Again: we value your contributions if you desire to make them, but please focus on your application for one of our GSOC 2023 proposals. We do not require any contribution prior to be selected as a GSOC 2023 student.

With kind regards,

Fred van Dijk - Plone AI-Team team lead

This message has been discussed with and agreed upon by:

Eric Steele - Plone Community Manager
Victor Fernandez d'Alba - Volto Release Manager
Maurits van Rees - Plone Release Manager
Jens Klein - Core Plone Developer
Erico Andrei - Plone Foundation President

28 Likes

Thank you. Sounds pretty straightforward to me.

1 Like

ok so can i Summit my Proposal today @fredvd

Use the GSOC portal to submit your proposal.
As a GSOC aspirant, you don’t have to have access to Plone repos.
The GSOC process is clearly documented and we mentors explained already a couple of times, in various postings and answers how the process works.

3 Likes

@fredvd @zopyx Please how can we get feedback on our draft proposal? Can we message the project mentors privately?

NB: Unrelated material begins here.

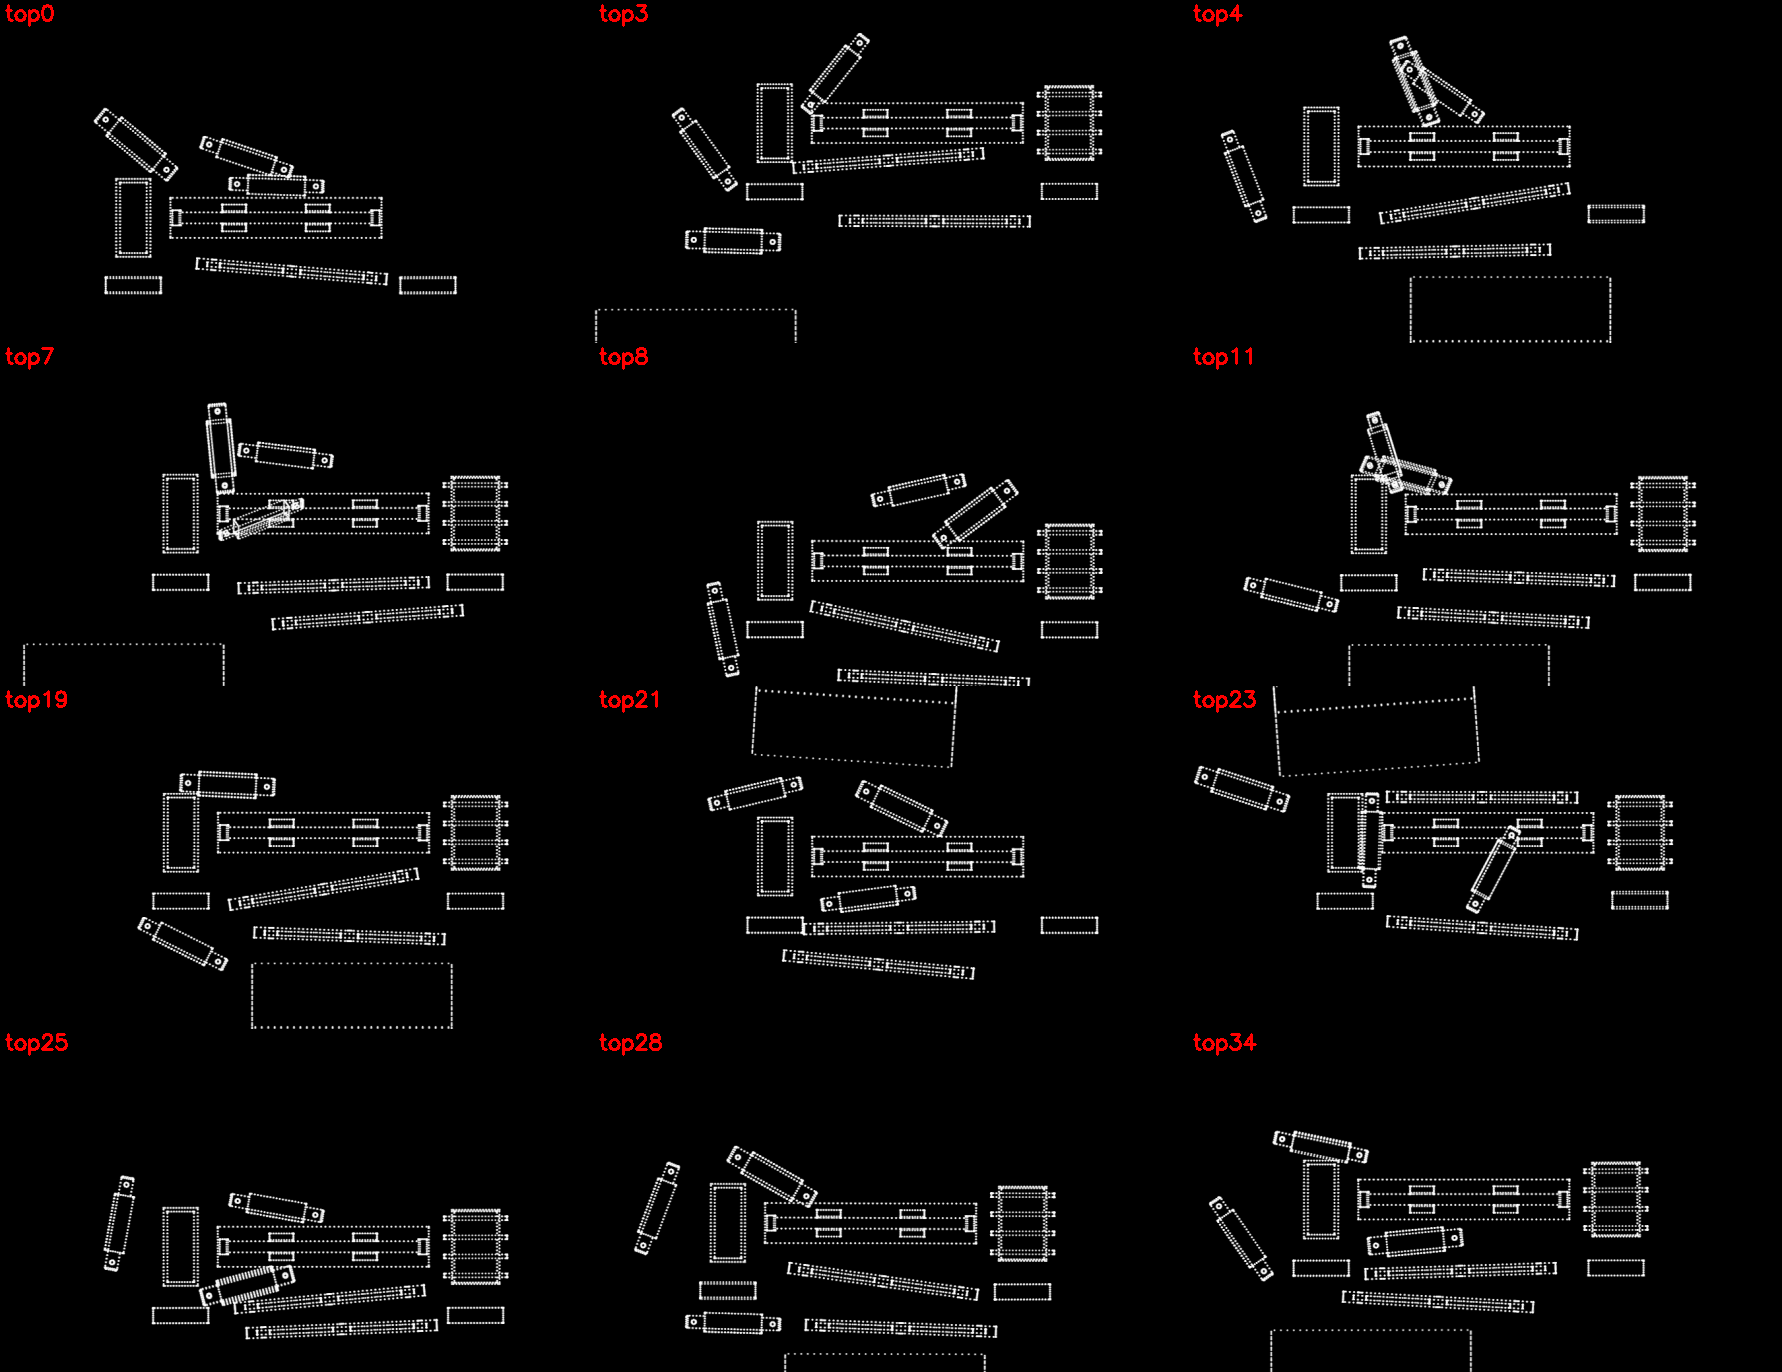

As written a couple of times: the mentors of the related topics are in charge of providing feedback.
According to the GSOC rules, mentors are encouraged but don't have an obligation, in particular no obligation to react in a particular timeframe. We do this on a voluntary basis. Only talking for my own "WebAuthn" topic: I received five proposals and gave feedback to the aspirants after one day. I am not in charge of other proposals.

1 Like

@zopyx I received feedback on my proposal and am taking in the recommendations. After, I get feedback is it okay to email the mentor directly with questions and other draft proposals or Should we stick to using the Plone community forum

In addition, aspirants should check their proposals carefully. A bunch of proposals are just poorly written, are missing basic information like contact and personal information, proposal contain pasted test from the original proposal. Many proposals don't

This also has been communicated a couple of times: ask questions in public - either here or on Discord (I am not following on Discord). Honestly, I am a bit annoyed that we have to repeat this over and over again.

Nice to hear that

Hello Everyone! My name is Puja, a final year student. I am really interested in open-source and looking for ways to kick stat my journey and have been looking for ways to get more involved in the community.